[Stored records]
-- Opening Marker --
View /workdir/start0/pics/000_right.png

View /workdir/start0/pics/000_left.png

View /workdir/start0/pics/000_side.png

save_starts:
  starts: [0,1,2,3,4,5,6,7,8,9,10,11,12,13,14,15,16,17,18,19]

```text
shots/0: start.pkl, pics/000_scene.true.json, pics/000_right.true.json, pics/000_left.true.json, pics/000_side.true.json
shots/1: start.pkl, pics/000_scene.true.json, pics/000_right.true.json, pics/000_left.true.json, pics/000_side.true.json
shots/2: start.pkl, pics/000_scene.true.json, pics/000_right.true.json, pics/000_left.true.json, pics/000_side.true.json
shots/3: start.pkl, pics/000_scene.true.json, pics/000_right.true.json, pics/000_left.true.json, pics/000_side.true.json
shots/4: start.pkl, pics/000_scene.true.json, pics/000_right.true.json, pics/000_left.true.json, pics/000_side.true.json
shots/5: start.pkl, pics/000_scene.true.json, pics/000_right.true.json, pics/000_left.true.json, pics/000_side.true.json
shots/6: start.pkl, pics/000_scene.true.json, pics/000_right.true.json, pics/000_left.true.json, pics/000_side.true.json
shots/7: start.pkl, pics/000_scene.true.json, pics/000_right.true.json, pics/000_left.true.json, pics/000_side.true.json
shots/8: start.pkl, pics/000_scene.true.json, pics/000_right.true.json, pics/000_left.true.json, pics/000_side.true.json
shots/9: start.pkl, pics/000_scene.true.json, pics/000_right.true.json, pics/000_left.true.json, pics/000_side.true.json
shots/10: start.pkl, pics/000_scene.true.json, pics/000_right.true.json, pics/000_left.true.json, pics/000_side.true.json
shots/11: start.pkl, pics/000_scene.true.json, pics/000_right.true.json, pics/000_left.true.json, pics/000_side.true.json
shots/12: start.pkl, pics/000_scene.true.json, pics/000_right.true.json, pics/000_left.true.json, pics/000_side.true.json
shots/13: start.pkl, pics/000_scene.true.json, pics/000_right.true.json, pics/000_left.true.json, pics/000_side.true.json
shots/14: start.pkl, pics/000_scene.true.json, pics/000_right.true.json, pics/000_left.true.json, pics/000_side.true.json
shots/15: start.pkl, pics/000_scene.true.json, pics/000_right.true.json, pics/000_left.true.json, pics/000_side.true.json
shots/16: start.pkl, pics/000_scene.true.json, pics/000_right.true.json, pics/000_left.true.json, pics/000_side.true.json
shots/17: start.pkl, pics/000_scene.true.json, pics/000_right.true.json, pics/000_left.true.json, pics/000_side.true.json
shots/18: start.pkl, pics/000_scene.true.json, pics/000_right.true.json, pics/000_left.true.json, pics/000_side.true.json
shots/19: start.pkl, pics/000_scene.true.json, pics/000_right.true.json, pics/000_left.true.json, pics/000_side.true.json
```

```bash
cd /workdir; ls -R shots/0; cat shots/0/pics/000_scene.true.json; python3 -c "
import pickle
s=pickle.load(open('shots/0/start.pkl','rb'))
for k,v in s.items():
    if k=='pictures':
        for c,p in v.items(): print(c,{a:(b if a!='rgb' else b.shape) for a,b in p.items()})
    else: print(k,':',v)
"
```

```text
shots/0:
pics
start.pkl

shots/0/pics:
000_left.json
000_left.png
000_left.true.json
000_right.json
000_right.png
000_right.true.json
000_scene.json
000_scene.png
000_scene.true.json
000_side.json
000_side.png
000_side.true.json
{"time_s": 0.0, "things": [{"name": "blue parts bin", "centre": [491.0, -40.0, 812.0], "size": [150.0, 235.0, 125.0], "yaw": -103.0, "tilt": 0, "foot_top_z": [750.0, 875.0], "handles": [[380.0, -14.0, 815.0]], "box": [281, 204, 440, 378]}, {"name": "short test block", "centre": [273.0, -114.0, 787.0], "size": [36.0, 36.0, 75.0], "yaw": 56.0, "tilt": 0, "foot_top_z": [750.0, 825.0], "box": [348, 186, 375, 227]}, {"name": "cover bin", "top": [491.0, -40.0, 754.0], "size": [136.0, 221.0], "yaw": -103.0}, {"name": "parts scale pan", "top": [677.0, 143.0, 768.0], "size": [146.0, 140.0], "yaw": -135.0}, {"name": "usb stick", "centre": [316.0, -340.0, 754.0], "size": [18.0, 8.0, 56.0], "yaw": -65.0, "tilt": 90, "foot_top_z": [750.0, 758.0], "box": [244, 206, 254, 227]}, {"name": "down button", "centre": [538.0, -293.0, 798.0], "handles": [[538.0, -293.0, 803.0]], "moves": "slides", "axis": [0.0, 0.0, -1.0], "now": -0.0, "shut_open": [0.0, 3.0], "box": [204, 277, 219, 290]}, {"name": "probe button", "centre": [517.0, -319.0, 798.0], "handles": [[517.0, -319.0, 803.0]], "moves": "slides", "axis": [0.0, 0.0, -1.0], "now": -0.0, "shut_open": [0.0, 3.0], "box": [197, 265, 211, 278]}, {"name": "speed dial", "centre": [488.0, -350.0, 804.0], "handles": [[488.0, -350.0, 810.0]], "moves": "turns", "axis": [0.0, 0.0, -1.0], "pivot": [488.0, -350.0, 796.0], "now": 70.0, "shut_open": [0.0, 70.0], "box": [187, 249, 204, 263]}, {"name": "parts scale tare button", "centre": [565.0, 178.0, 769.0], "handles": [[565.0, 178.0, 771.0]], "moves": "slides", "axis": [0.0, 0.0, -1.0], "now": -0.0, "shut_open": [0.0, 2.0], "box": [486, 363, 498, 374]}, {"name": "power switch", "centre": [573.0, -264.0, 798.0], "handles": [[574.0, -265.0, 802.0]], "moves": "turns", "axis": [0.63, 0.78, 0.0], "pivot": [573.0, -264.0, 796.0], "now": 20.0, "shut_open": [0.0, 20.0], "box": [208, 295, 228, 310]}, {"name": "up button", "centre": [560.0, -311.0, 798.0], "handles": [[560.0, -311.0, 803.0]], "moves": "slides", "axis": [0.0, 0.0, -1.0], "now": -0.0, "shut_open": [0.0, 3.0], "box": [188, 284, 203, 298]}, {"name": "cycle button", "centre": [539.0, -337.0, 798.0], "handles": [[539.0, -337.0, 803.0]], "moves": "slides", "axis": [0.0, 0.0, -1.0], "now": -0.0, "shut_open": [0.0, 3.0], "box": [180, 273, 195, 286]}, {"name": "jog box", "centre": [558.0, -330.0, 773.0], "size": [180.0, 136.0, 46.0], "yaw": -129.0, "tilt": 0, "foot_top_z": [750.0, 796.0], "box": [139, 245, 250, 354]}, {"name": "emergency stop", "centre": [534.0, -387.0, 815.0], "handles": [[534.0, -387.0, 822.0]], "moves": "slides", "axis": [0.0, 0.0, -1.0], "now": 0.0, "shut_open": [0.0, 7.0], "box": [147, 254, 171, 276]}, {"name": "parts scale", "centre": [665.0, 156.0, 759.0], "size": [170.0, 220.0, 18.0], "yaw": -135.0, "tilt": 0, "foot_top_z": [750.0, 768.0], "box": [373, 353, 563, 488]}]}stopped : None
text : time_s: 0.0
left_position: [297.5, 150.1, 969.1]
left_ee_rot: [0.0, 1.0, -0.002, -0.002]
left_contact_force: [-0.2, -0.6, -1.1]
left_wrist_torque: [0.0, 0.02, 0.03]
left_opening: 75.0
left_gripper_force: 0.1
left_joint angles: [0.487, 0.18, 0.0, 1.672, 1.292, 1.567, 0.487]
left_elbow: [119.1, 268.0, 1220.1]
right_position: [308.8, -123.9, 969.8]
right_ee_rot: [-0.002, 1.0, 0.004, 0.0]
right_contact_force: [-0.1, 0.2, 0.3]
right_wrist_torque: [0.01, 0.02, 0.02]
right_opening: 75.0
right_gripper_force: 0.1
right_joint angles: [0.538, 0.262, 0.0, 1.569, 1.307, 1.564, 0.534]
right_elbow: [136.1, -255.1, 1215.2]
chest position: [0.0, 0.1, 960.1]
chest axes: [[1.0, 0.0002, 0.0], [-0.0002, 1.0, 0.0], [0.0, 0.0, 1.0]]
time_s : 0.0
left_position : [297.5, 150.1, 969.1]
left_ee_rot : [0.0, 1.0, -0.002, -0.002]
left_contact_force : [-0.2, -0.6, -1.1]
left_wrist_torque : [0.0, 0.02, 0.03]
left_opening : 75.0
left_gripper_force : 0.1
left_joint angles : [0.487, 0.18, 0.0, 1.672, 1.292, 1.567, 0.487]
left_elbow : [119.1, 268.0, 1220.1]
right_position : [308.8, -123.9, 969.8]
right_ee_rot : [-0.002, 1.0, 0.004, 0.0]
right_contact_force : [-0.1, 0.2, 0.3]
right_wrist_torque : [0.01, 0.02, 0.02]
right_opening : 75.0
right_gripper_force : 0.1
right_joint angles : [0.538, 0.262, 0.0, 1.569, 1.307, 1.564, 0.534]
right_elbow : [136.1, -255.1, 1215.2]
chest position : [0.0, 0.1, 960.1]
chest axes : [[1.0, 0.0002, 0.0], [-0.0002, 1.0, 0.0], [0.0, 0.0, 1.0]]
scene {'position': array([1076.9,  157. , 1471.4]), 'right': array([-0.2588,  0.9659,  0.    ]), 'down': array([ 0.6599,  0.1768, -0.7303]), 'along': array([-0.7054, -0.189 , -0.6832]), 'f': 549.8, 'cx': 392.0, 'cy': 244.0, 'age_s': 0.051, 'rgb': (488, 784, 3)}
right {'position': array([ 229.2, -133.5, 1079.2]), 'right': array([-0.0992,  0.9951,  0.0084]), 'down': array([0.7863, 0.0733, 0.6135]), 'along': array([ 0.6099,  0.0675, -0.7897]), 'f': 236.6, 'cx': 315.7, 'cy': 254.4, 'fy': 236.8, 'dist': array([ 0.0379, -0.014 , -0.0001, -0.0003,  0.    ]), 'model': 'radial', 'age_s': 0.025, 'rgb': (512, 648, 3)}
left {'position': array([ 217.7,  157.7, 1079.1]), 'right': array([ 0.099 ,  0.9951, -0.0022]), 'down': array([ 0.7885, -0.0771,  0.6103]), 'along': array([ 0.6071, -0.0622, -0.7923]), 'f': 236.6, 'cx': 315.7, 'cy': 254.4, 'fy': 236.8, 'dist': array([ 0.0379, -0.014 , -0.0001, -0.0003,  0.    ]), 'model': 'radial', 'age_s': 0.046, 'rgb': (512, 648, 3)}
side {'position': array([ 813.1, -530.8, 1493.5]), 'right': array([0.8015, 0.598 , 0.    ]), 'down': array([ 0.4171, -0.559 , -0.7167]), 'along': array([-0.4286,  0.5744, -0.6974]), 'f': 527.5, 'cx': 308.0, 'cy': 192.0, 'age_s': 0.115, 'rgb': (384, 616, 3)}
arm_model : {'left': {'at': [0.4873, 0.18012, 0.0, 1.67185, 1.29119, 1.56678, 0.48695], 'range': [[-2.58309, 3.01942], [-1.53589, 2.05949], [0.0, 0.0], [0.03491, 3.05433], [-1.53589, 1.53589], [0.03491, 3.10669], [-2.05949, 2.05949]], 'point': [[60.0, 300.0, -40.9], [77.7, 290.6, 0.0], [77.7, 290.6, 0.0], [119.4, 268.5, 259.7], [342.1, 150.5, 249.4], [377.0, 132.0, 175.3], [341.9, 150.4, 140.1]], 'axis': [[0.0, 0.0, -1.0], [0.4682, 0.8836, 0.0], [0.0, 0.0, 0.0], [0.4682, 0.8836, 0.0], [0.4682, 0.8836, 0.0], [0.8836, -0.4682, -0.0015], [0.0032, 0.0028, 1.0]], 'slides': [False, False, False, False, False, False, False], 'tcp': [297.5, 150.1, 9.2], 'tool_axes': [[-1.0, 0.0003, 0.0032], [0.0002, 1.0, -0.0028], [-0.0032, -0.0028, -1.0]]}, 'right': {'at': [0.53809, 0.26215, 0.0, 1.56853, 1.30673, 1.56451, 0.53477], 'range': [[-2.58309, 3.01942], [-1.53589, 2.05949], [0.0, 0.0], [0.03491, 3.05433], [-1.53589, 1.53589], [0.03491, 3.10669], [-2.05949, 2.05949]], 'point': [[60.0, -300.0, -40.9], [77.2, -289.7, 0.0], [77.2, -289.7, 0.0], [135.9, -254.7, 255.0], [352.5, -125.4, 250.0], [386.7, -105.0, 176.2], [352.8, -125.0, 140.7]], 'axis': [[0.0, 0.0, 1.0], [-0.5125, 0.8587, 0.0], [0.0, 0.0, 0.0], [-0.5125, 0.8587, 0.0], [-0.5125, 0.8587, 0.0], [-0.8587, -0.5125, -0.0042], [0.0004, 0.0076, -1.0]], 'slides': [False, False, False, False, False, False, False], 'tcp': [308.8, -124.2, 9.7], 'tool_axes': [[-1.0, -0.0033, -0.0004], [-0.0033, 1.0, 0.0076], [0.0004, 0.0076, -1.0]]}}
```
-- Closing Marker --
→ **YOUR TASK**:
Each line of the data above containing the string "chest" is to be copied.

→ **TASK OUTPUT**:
chest position: [0.0, 0.1, 960.1]
chest axes: [[1.0, 0.0002, 0.0], [-0.0002, 1.0, 0.0], [0.0, 0.0, 1.0]]
chest position : [0.0, 0.1, 960.1]
chest axes : [[1.0, 0.0002, 0.0], [-0.0002, 1.0, 0.0], [0.0, 0.0, 1.0]]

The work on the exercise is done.